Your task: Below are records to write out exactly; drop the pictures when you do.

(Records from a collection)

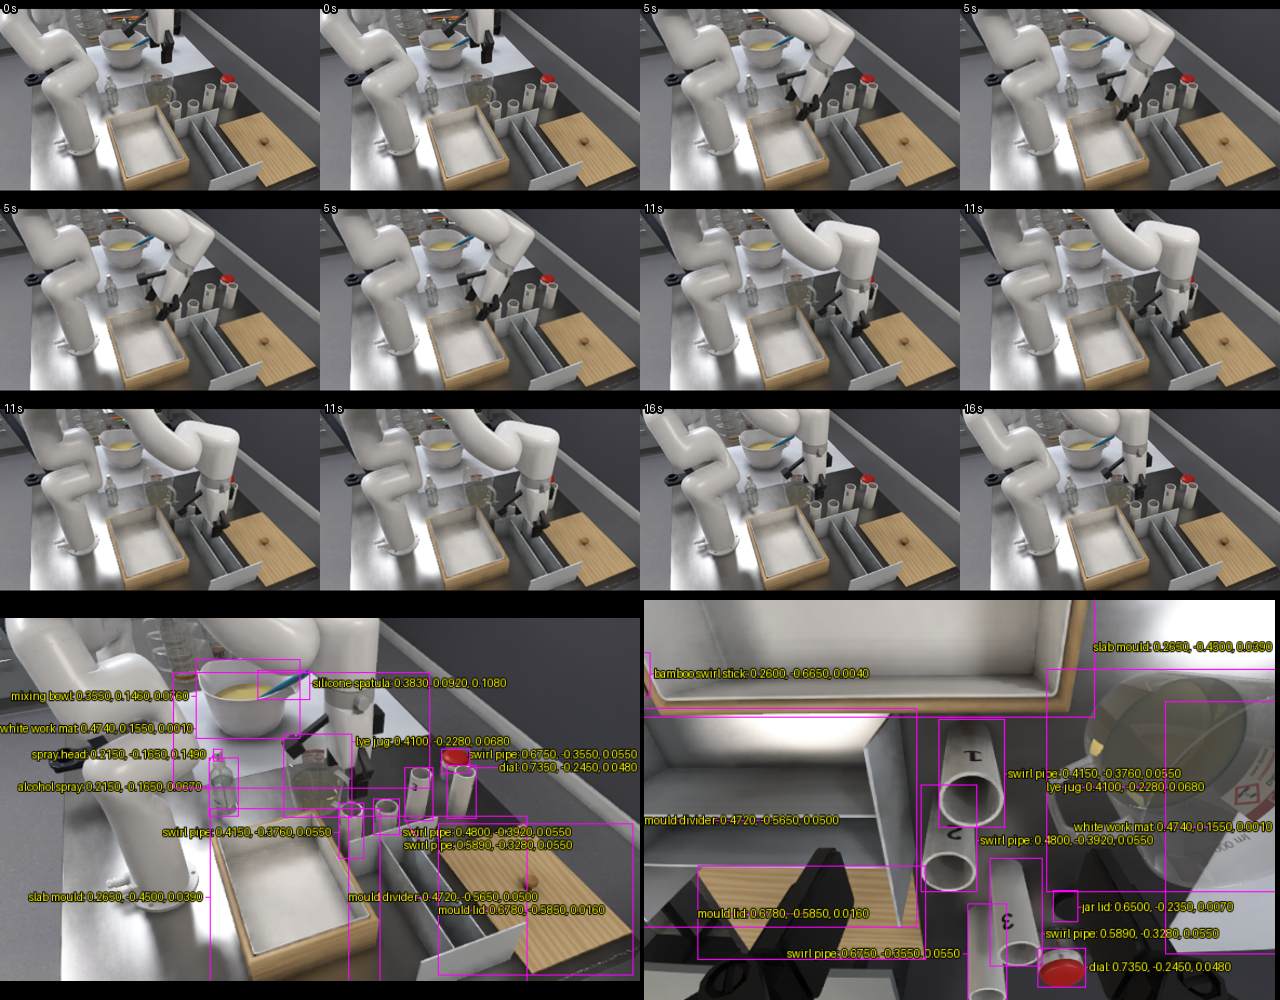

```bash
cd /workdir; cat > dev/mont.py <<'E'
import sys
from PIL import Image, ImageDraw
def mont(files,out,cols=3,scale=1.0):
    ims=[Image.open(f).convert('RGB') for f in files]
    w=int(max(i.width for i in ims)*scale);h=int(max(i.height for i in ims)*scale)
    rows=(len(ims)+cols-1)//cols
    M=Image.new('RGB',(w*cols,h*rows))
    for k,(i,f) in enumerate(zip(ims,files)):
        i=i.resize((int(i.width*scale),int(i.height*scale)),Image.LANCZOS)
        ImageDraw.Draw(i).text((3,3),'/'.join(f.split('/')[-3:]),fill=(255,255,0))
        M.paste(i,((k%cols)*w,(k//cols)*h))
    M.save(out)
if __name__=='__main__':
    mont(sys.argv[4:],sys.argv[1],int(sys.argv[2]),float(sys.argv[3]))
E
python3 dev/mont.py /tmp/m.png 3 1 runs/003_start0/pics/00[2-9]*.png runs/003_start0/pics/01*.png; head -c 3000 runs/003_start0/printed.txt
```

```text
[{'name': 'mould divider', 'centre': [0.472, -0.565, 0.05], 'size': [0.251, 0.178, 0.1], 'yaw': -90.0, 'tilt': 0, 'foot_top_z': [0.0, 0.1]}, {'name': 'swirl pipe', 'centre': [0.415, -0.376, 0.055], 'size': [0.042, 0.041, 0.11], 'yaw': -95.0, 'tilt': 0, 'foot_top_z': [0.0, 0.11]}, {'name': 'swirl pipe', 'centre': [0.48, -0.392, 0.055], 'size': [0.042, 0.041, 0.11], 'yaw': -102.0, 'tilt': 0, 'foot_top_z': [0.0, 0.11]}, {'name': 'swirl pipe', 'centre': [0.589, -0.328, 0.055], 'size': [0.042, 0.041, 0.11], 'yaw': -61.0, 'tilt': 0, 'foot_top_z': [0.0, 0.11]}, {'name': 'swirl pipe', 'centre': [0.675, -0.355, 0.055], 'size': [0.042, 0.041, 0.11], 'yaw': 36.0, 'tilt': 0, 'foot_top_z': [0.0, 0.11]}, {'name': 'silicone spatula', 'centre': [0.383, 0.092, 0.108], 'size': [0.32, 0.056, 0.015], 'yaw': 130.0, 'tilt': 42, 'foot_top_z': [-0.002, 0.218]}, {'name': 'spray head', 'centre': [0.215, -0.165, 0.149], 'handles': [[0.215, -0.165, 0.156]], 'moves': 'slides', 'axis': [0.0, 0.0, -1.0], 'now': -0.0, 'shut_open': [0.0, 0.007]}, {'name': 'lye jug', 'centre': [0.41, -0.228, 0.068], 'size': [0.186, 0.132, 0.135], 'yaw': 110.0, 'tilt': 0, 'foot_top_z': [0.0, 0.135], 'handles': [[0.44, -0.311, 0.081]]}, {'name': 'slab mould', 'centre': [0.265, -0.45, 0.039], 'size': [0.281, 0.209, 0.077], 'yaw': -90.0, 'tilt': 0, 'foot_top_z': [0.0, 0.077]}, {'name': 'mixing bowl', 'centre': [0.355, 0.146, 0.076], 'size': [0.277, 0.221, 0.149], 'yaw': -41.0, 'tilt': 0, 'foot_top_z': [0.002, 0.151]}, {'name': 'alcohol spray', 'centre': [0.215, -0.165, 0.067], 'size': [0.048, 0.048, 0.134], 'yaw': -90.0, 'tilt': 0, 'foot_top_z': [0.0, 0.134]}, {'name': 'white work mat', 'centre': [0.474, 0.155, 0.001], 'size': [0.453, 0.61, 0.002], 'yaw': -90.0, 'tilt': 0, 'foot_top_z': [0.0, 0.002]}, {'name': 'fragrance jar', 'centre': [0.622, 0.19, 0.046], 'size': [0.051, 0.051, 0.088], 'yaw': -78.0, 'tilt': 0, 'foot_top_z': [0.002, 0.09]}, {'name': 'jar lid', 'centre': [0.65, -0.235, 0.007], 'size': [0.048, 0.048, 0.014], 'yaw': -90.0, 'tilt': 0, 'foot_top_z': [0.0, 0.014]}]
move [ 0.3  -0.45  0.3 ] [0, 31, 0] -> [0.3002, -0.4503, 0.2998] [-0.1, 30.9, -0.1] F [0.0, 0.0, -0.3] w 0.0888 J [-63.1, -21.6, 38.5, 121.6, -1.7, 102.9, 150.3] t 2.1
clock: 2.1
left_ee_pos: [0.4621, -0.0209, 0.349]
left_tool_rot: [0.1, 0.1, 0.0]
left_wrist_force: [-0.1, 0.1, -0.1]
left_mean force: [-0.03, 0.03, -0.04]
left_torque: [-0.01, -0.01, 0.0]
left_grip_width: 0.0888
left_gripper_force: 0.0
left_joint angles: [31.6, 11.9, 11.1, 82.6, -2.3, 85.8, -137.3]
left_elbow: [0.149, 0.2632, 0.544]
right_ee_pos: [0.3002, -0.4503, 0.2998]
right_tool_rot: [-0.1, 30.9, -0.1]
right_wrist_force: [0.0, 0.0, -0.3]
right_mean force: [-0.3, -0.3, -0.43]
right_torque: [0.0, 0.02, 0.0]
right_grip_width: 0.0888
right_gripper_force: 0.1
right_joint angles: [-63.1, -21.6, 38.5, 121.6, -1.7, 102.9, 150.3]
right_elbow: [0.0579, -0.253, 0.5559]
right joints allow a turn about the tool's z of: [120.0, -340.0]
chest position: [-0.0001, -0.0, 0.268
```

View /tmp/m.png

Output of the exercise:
```bash
cd /workdir; cat > dev/mont.py <<'E'
import sys
from PIL import Image, ImageDraw
def mont(files,out,cols=3,scale=1.0):
    ims=[Image.open(f).convert('RGB') for f in files]
    w=int(max(i.width for i in ims)*scale);h=int(max(i.height for i in ims)*scale)
    rows=(len(ims)+cols-1)//cols
    M=Image.new('RGB',(w*cols,h*rows))
    for k,(i,f) in enumerate(zip(ims,files)):
        i=i.resize((int(i.width*scale),int(i.height*scale)),Image.LANCZOS)
        ImageDraw.Draw(i).text((3,3),'/'.join(f.split('/')[-3:]),fill=(255,255,0))
        M.paste(i,((k%cols)*w,(k//cols)*h))
    M.save(out)
if __name__=='__main__':
    mont(sys.argv[4:],sys.argv[1],int(sys.argv[2]),float(sys.argv[3]))
E
python3 dev/mont.py /tmp/m.png 3 1 runs/003_start0/pics/00[2-9]*.png runs/003_start0/pics/01*.png; head -c 3000 runs/003_start0/printed.txt
```

```text
[{'name': 'mould divider', 'centre': [0.472, -0.565, 0.05], 'size': [0.251, 0.178, 0.1], 'yaw': -90.0, 'tilt': 0, 'foot_top_z': [0.0, 0.1]}, {'name': 'swirl pipe', 'centre': [0.415, -0.376, 0.055], 'size': [0.042, 0.041, 0.11], 'yaw': -95.0, 'tilt': 0, 'foot_top_z': [0.0, 0.11]}, {'name': 'swirl pipe', 'centre': [0.48, -0.392, 0.055], 'size': [0.042, 0.041, 0.11], 'yaw': -102.0, 'tilt': 0, 'foot_top_z': [0.0, 0.11]}, {'name': 'swirl pipe', 'centre': [0.589, -0.328, 0.055], 'size': [0.042, 0.041, 0.11], 'yaw': -61.0, 'tilt': 0, 'foot_top_z': [0.0, 0.11]}, {'name': 'swirl pipe', 'centre': [0.675, -0.355, 0.055], 'size': [0.042, 0.041, 0.11], 'yaw': 36.0, 'tilt': 0, 'foot_top_z': [0.0, 0.11]}, {'name': 'silicone spatula', 'centre': [0.383, 0.092, 0.108], 'size': [0.32, 0.056, 0.015], 'yaw': 130.0, 'tilt': 42, 'foot_top_z': [-0.002, 0.218]}, {'name': 'spray head', 'centre': [0.215, -0.165, 0.149], 'handles': [[0.215, -0.165, 0.156]], 'moves': 'slides', 'axis': [0.0, 0.0, -1.0], 'now': -0.0, 'shut_open': [0.0, 0.007]}, {'name': 'lye jug', 'centre': [0.41, -0.228, 0.068], 'size': [0.186, 0.132, 0.135], 'yaw': 110.0, 'tilt': 0, 'foot_top_z': [0.0, 0.135], 'handles': [[0.44, -0.311, 0.081]]}, {'name': 'slab mould', 'centre': [0.265, -0.45, 0.039], 'size': [0.281, 0.209, 0.077], 'yaw': -90.0, 'tilt': 0, 'foot_top_z': [0.0, 0.077]}, {'name': 'mixing bowl', 'centre': [0.355, 0.146, 0.076], 'size': [0.277, 0.221, 0.149], 'yaw': -41.0, 'tilt': 0, 'foot_top_z': [0.002, 0.151]}, {'name': 'alcohol spray', 'centre': [0.215, -0.165, 0.067], 'size': [0.048, 0.048, 0.134], 'yaw': -90.0, 'tilt': 0, 'foot_top_z': [0.0, 0.134]}, {'name': 'white work mat', 'centre': [0.474, 0.155, 0.001], 'size': [0.453, 0.61, 0.002], 'yaw': -90.0, 'tilt': 0, 'foot_top_z': [0.0, 0.002]}, {'name': 'fragrance jar', 'centre': [0.622, 0.19, 0.046], 'size': [0.051, 0.051, 0.088], 'yaw': -78.0, 'tilt': 0, 'foot_top_z': [0.002, 0.09]}, {'name': 'jar lid', 'centre': [0.65, -0.235, 0.007], 'size': [0.048, 0.048, 0.014], 'yaw': -90.0, 'tilt': 0, 'foot_top_z': [0.0, 0.014]}]
move [ 0.3  -0.45  0.3 ] [0, 31, 0] -> [0.3002, -0.4503, 0.2998] [-0.1, 30.9, -0.1] F [0.0, 0.0, -0.3] w 0.0888 J [-63.1, -21.6, 38.5, 121.6, -1.7, 102.9, 150.3] t 2.1
clock: 2.1
left_ee_pos: [0.4621, -0.0209, 0.349]
left_tool_rot: [0.1, 0.1, 0.0]
left_wrist_force: [-0.1, 0.1, -0.1]
left_mean force: [-0.03, 0.03, -0.04]
left_torque: [-0.01, -0.01, 0.0]
left_grip_width: 0.0888
left_gripper_force: 0.0
left_joint angles: [31.6, 11.9, 11.1, 82.6, -2.3, 85.8, -137.3]
left_elbow: [0.149, 0.2632, 0.544]
right_ee_pos: [0.3002, -0.4503, 0.2998]
right_tool_rot: [-0.1, 30.9, -0.1]
right_wrist_force: [0.0, 0.0, -0.3]
right_mean force: [-0.3, -0.3, -0.43]
right_torque: [0.0, 0.02, 0.0]
right_grip_width: 0.0888
right_gripper_force: 0.1
right_joint angles: [-63.1, -21.6, 38.5, 121.6, -1.7, 102.9, 150.3]
right_elbow: [0.0579, -0.253, 0.5559]
right joints allow a turn about the tool's z of: [120.0, -340.0]
chest position: [-0.0001, -0.0, 0.268
```

View /tmp/m.png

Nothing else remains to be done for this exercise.